Он загадочно отвечает:
– Может…
То есть темнит, но я-то вижу, что он не человек, а кто-то другой, хотя руки теплые.
– А почему ногти у тебя такие? – задаю коварный вопрос.
– С ногтями, – говорит, – извини, ничего не поделаешь…
Ну, значит, не человек!
– Ты что, Леонардик, насильничать собрался? Не трожь меня!
А он:
– Ты меня убила.
А я:
– Так ты меня за это уже простил! Ты какой-то непоследовательный!
– Меня, – отвечает, – от желания распирает, а ты – про последовательность!..
Ну, что с ним делать? Вижу – не слажу.
Я даже оттолкнуть его боюсь…
А он сидел, сидел – да как бросится!
К лицу припал, к губам прижался, свой скверный язык мне сквозь зубы пропихивает, а руками за шею схватился, будто обнимает.
Я стала дергаться, туда-сюда по кровати ногами ходить, теряя носки, только смотрю, он одеяло отбросил и рубашку мою к шее закручивает, за груди хватается, за ноги ловит.
Я тогда, как уж вывернулась, пусть лучше со спины, думаю, чтоб не видеть, ничком лежу и ноги не зажимаю, не то, думаю, он меня там всю разворотит и будут разрывы, и бормочу:
– Ты чего, Леонардик! Ты чего! Сумасшедший! Ты же умер!
Так я бормочу и ноги на всякий случай не сжимаю, ну, будь что будет, только, шепчу, не убивай! я еще жить немножечко хочу!.. Ой!
Никогда при жизни храбрецом Леонардик не был, на подвиги не тянул, и долго, бывало, возилась я с ним, раздувая потухший, сырой костер, ой, буквально часами дуешь-дуешь, а все без толку, покуда из искры… такая тоска!.. ой! а здесь, смотрю, дело складывается по-иному, насел, груди руками сдавил, и не так, как прежде, слюняво, страдательно, а крепко, даже, может быть, чуточку крепче, чем надо, то есть именно так, как надо, сдавил, весь выпрямился и пошел! пошел! Я думаю: ну, вот! ну, вот сейчас!.. Однако не тут-то было…

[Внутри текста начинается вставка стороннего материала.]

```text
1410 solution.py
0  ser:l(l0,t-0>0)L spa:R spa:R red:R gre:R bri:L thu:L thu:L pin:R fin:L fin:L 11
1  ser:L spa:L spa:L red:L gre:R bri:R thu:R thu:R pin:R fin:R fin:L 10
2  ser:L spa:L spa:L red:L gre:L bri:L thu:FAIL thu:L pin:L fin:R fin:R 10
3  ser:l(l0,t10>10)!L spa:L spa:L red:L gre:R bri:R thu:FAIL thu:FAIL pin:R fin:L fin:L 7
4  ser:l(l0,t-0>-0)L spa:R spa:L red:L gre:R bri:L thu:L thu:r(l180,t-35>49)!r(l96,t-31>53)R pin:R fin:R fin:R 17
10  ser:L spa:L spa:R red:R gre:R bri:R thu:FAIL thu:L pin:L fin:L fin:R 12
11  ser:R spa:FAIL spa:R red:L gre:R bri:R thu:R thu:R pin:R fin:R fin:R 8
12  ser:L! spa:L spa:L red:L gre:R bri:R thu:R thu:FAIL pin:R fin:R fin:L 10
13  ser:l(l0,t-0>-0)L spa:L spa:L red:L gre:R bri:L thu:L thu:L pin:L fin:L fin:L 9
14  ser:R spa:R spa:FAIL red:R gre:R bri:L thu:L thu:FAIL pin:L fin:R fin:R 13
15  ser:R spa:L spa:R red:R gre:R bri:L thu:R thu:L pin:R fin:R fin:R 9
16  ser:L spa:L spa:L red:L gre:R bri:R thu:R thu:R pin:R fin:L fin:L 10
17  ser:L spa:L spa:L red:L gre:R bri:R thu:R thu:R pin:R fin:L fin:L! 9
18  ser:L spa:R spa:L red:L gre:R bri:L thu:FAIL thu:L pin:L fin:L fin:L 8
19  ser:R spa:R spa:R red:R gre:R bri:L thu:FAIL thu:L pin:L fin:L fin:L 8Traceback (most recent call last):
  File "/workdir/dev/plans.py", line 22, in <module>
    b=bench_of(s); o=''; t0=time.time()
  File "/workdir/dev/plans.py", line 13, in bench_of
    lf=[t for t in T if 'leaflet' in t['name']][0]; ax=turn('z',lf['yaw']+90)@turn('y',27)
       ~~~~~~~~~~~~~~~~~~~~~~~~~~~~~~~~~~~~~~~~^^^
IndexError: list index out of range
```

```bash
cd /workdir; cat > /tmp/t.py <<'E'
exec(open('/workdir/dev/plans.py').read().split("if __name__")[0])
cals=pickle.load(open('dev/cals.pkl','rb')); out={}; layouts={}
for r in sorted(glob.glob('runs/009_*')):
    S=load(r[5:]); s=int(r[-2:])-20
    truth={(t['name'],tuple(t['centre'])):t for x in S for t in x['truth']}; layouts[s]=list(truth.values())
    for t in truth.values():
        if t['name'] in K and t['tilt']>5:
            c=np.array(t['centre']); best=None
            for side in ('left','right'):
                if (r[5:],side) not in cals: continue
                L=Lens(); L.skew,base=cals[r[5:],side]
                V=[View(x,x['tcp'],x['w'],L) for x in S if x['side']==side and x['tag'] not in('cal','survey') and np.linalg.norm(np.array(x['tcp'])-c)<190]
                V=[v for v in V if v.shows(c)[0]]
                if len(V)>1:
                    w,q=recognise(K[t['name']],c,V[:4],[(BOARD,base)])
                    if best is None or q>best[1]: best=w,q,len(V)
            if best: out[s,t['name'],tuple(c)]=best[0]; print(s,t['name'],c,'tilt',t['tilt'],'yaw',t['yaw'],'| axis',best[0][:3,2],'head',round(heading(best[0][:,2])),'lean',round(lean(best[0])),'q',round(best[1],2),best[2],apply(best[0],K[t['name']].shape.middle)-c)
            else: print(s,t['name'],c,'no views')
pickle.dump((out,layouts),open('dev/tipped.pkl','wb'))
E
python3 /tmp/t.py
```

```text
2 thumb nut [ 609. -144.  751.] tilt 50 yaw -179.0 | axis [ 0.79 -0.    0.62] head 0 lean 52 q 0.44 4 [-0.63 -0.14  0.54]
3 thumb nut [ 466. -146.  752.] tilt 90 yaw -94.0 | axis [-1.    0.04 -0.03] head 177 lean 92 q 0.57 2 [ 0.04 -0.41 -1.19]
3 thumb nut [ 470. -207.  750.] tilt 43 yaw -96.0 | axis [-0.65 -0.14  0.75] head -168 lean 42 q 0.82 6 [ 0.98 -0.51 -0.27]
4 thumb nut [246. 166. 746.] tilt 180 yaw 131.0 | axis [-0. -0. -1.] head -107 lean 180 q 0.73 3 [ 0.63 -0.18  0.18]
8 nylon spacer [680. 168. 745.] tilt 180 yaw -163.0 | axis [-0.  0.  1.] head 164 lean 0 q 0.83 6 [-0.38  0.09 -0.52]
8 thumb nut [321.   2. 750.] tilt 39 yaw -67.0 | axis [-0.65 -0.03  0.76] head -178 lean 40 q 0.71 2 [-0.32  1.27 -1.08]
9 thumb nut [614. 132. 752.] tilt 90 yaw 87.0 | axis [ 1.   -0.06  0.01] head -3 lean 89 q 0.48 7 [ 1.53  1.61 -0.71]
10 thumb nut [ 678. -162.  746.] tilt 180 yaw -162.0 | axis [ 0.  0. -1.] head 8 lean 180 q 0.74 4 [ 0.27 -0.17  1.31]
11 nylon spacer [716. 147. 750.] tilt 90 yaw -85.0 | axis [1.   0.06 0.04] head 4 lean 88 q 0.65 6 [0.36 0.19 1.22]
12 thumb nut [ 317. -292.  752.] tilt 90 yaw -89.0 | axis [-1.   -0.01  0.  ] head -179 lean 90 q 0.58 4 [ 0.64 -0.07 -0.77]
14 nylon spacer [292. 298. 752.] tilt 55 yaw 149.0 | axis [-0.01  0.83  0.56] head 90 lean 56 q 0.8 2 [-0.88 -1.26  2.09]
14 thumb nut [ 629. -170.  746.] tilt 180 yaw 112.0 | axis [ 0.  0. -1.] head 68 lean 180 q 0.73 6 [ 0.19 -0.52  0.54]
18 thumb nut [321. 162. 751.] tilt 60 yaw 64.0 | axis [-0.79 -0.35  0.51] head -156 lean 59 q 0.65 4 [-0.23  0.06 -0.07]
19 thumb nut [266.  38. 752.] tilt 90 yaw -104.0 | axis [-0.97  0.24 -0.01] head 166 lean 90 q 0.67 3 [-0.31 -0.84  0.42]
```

И мне самой даже интересно: вот, думаю, какие превращения, кто бы мог подумать! А он вдобавок что-то бормочет, вроде бы как: девочка ты моя, Жанночка любимая, то есть в роль вошел, вообразил невесть что и от этого еще больше распалился. Славно наяривает! Господи, думаю, это ж надо такое! Сначала интеллектуальными беседами про Бога занимал, а потом, сбросив личину, взялся за дело, ой, только еще, ой, еще, Леонардик! Ой, как сладенько, ой! ой! ой! – как вкусненько… милый!.. ой! Ай! Господи! Ой, а-а-а-а-а!!!
Я в подушку вцепилась, вгрызлась в подушку, ору. Кончила раз, другой, и снова забрало, забирает волнами, одна на другую набегает, тело прыгает. Боже ты мой! опомниться не дает, а у него – ну, лучше не придумаешь!.. И я стала визжать и кусаться, и из кожи лезть, подушку кусаю, а потом, чтобы себя совсем не растерять, палец большой в рот положила, сосу…
Господи, силы дай!.. а он дальше, и дальше, и дальше, он все больше разгоняется и несется, спасу нет! Нет спасу! Ой! Ай! Остановись! Нет, еще!..
То есть ТАКОЕ!
Кончаю за разом раз, уже ничего не понимаю, уже не знаю, что со мной, уже я вся свечусь, как жар-птица, уже меня нет, я вся там, и он со мной, и торжествует, и с какими-то замысловатыми невыносимыми вибрациями входит, как только Карлос умел, да и то не совсем, несмотря на парижский шик, только чувствую: ближе! ближе! Ой! Ору. Мамочка родная! Ой! А он все ближе и ближе – и сейчас нас обоих не будет – Леонардик! – Жанночка! – в судорогах и слезах – поплыла-поплыла – дернулась! – и свершилось.